Como en el caso de la CNDH, es común que las recomendaciones emitidas por los equivalentes órganos públicos de los estados de la República sean aceptadas, porque la implantación en la cultura popular de la conciencia de los derechos humanos –incipiente todavía, pero ya presente y con impulsos vigorosos– hace que cualquier negativa aparezca como una resistencia políticamente inadmisible y con muy negativas consecuencias en el camino hacia el poder y en el curso de su ejercicio.

A pesar de ello, pocas, muy pocas, se cumplen a cabalidad. En Coahuila, por ejemplo, una de cada cinco de ellas es satisfecha plenamente, mientras que el resto se cumple sólo parcialmente, se finge cumplir o de plano se pasa por alto sin rubor alguno de parte de aquellas autoridades a quienes fueron dirigidas. Suponen ellas que el hecho de que las recomendaciones no sean “vinculatorias” implica que no puede haber consecuencias negativas provenientes del incumplimiento. Están, a mi juicio, totalmente equivocados.

Aceptar una recomendación implica reconocer sus fundamentos y motivaciones, y en ello está comprendido el hecho de que se ha cometido una violación, en primer lugar, a la ley suprema, pero también comúnmente a otros ordenamientos administrativos, civiles y penales, de lo que derivarían diversas responsabilidades en esas materias, que pueden incluso coincidir como consecuencia del mismo acto.

El Título IV de la Constitución Política de los Estados Unidos Mexicanos se llama “De las Responsabilidades de los Servidores Públicos, Particulares Vinculados con Faltas Administrativas Graves o Hechos de Corrupción, y Patrimonial del Estado”; contiene una serie de supuestos que, de suceder, darían lugar a sanciones que pueden llegar a la destitución y aun a la reparación patrimonial.
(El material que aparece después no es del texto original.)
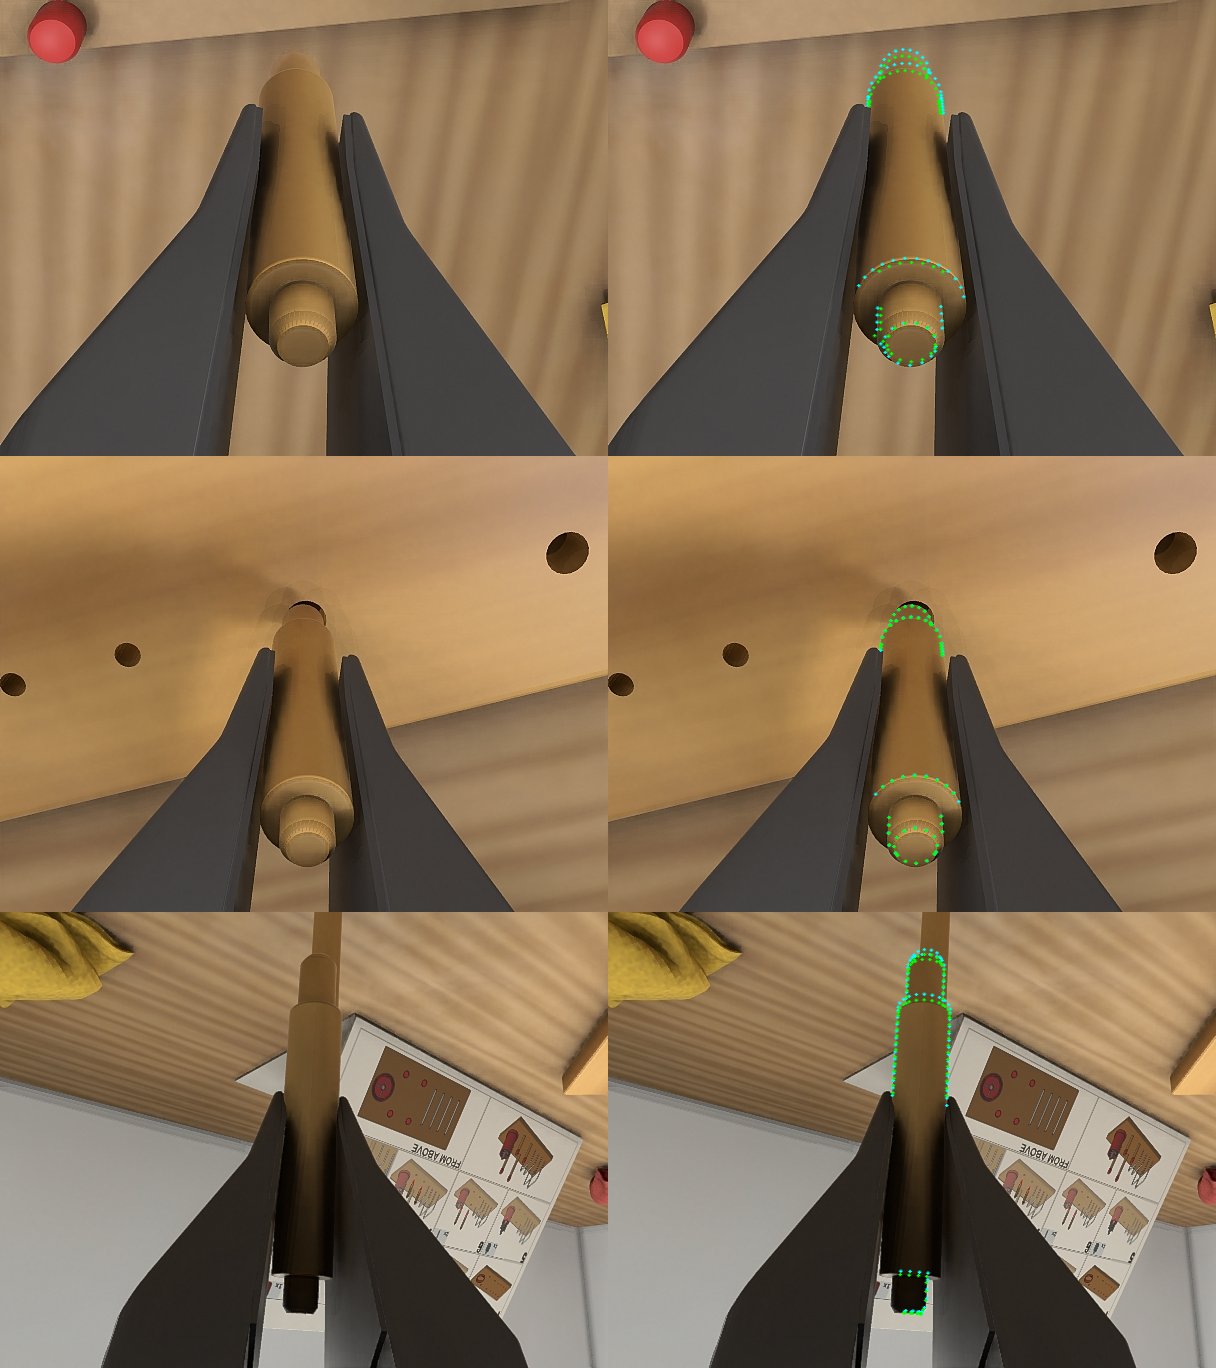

De la propia Constitución y de los tratados que forman parte del bloque de “ley suprema” mexicana se desprenden disposiciones que tipifican conductas violatorias de los derechos humanos como delito, cual es el caso de la discriminación, de la tortura, la desaparición forzada y otras igualmente graves.

¿Acaso el reconocimiento de haber efectuado esas conductas no es razón suficiente para dar lugar a las sanciones que prevé la ley? Ciertamente, la recomendación por sí misma no es obligatoria –aunque creo que así debiera considerarse a pesar de no ser coercible– la aceptación de ella, con todas las consecuencias que de hecho y por derecho, vincula sin duda a quien, al hacerlo, reconoce la violación constitucional implicada. Por lo tanto, la fuente de obligatoriedad es tal reconocimiento y no la aceptación misma, razón por la cual se actualiza la hipótesis normativa respecto de la que están previstas las consecuencias jurídicas, incluidas las sanciones, que correspondan.

Es claro que una previsión legislativa que así lo contemplara probablemente produciría un mayor porcentaje de rechazos, pero no hay que olvidar que estos deberán estar debidamente fundados y motivados, so pena de tener que responder, en caso contrario, ante el respectivo órgano legislativo, según se trate de la autoridad federal o estatal.

En todo caso, además, parece preferible enfrentar sin disimulos una realidad de ficciones con una actitud que la combata para desterrarla, a mantener una que la propicie, con todo el efecto de corrosión que conlleva.

Con recomendación o sin ella, quien viole la ley es responsable de hacerlo, y si se trata de violaciones tan graves como son las que atentan contra los derechos y libertades fundamentales, timbre supremo de legitimidad de cualquier poder, la responsabilidad es de la mayor magnitud y la reacción debe ser concomitante.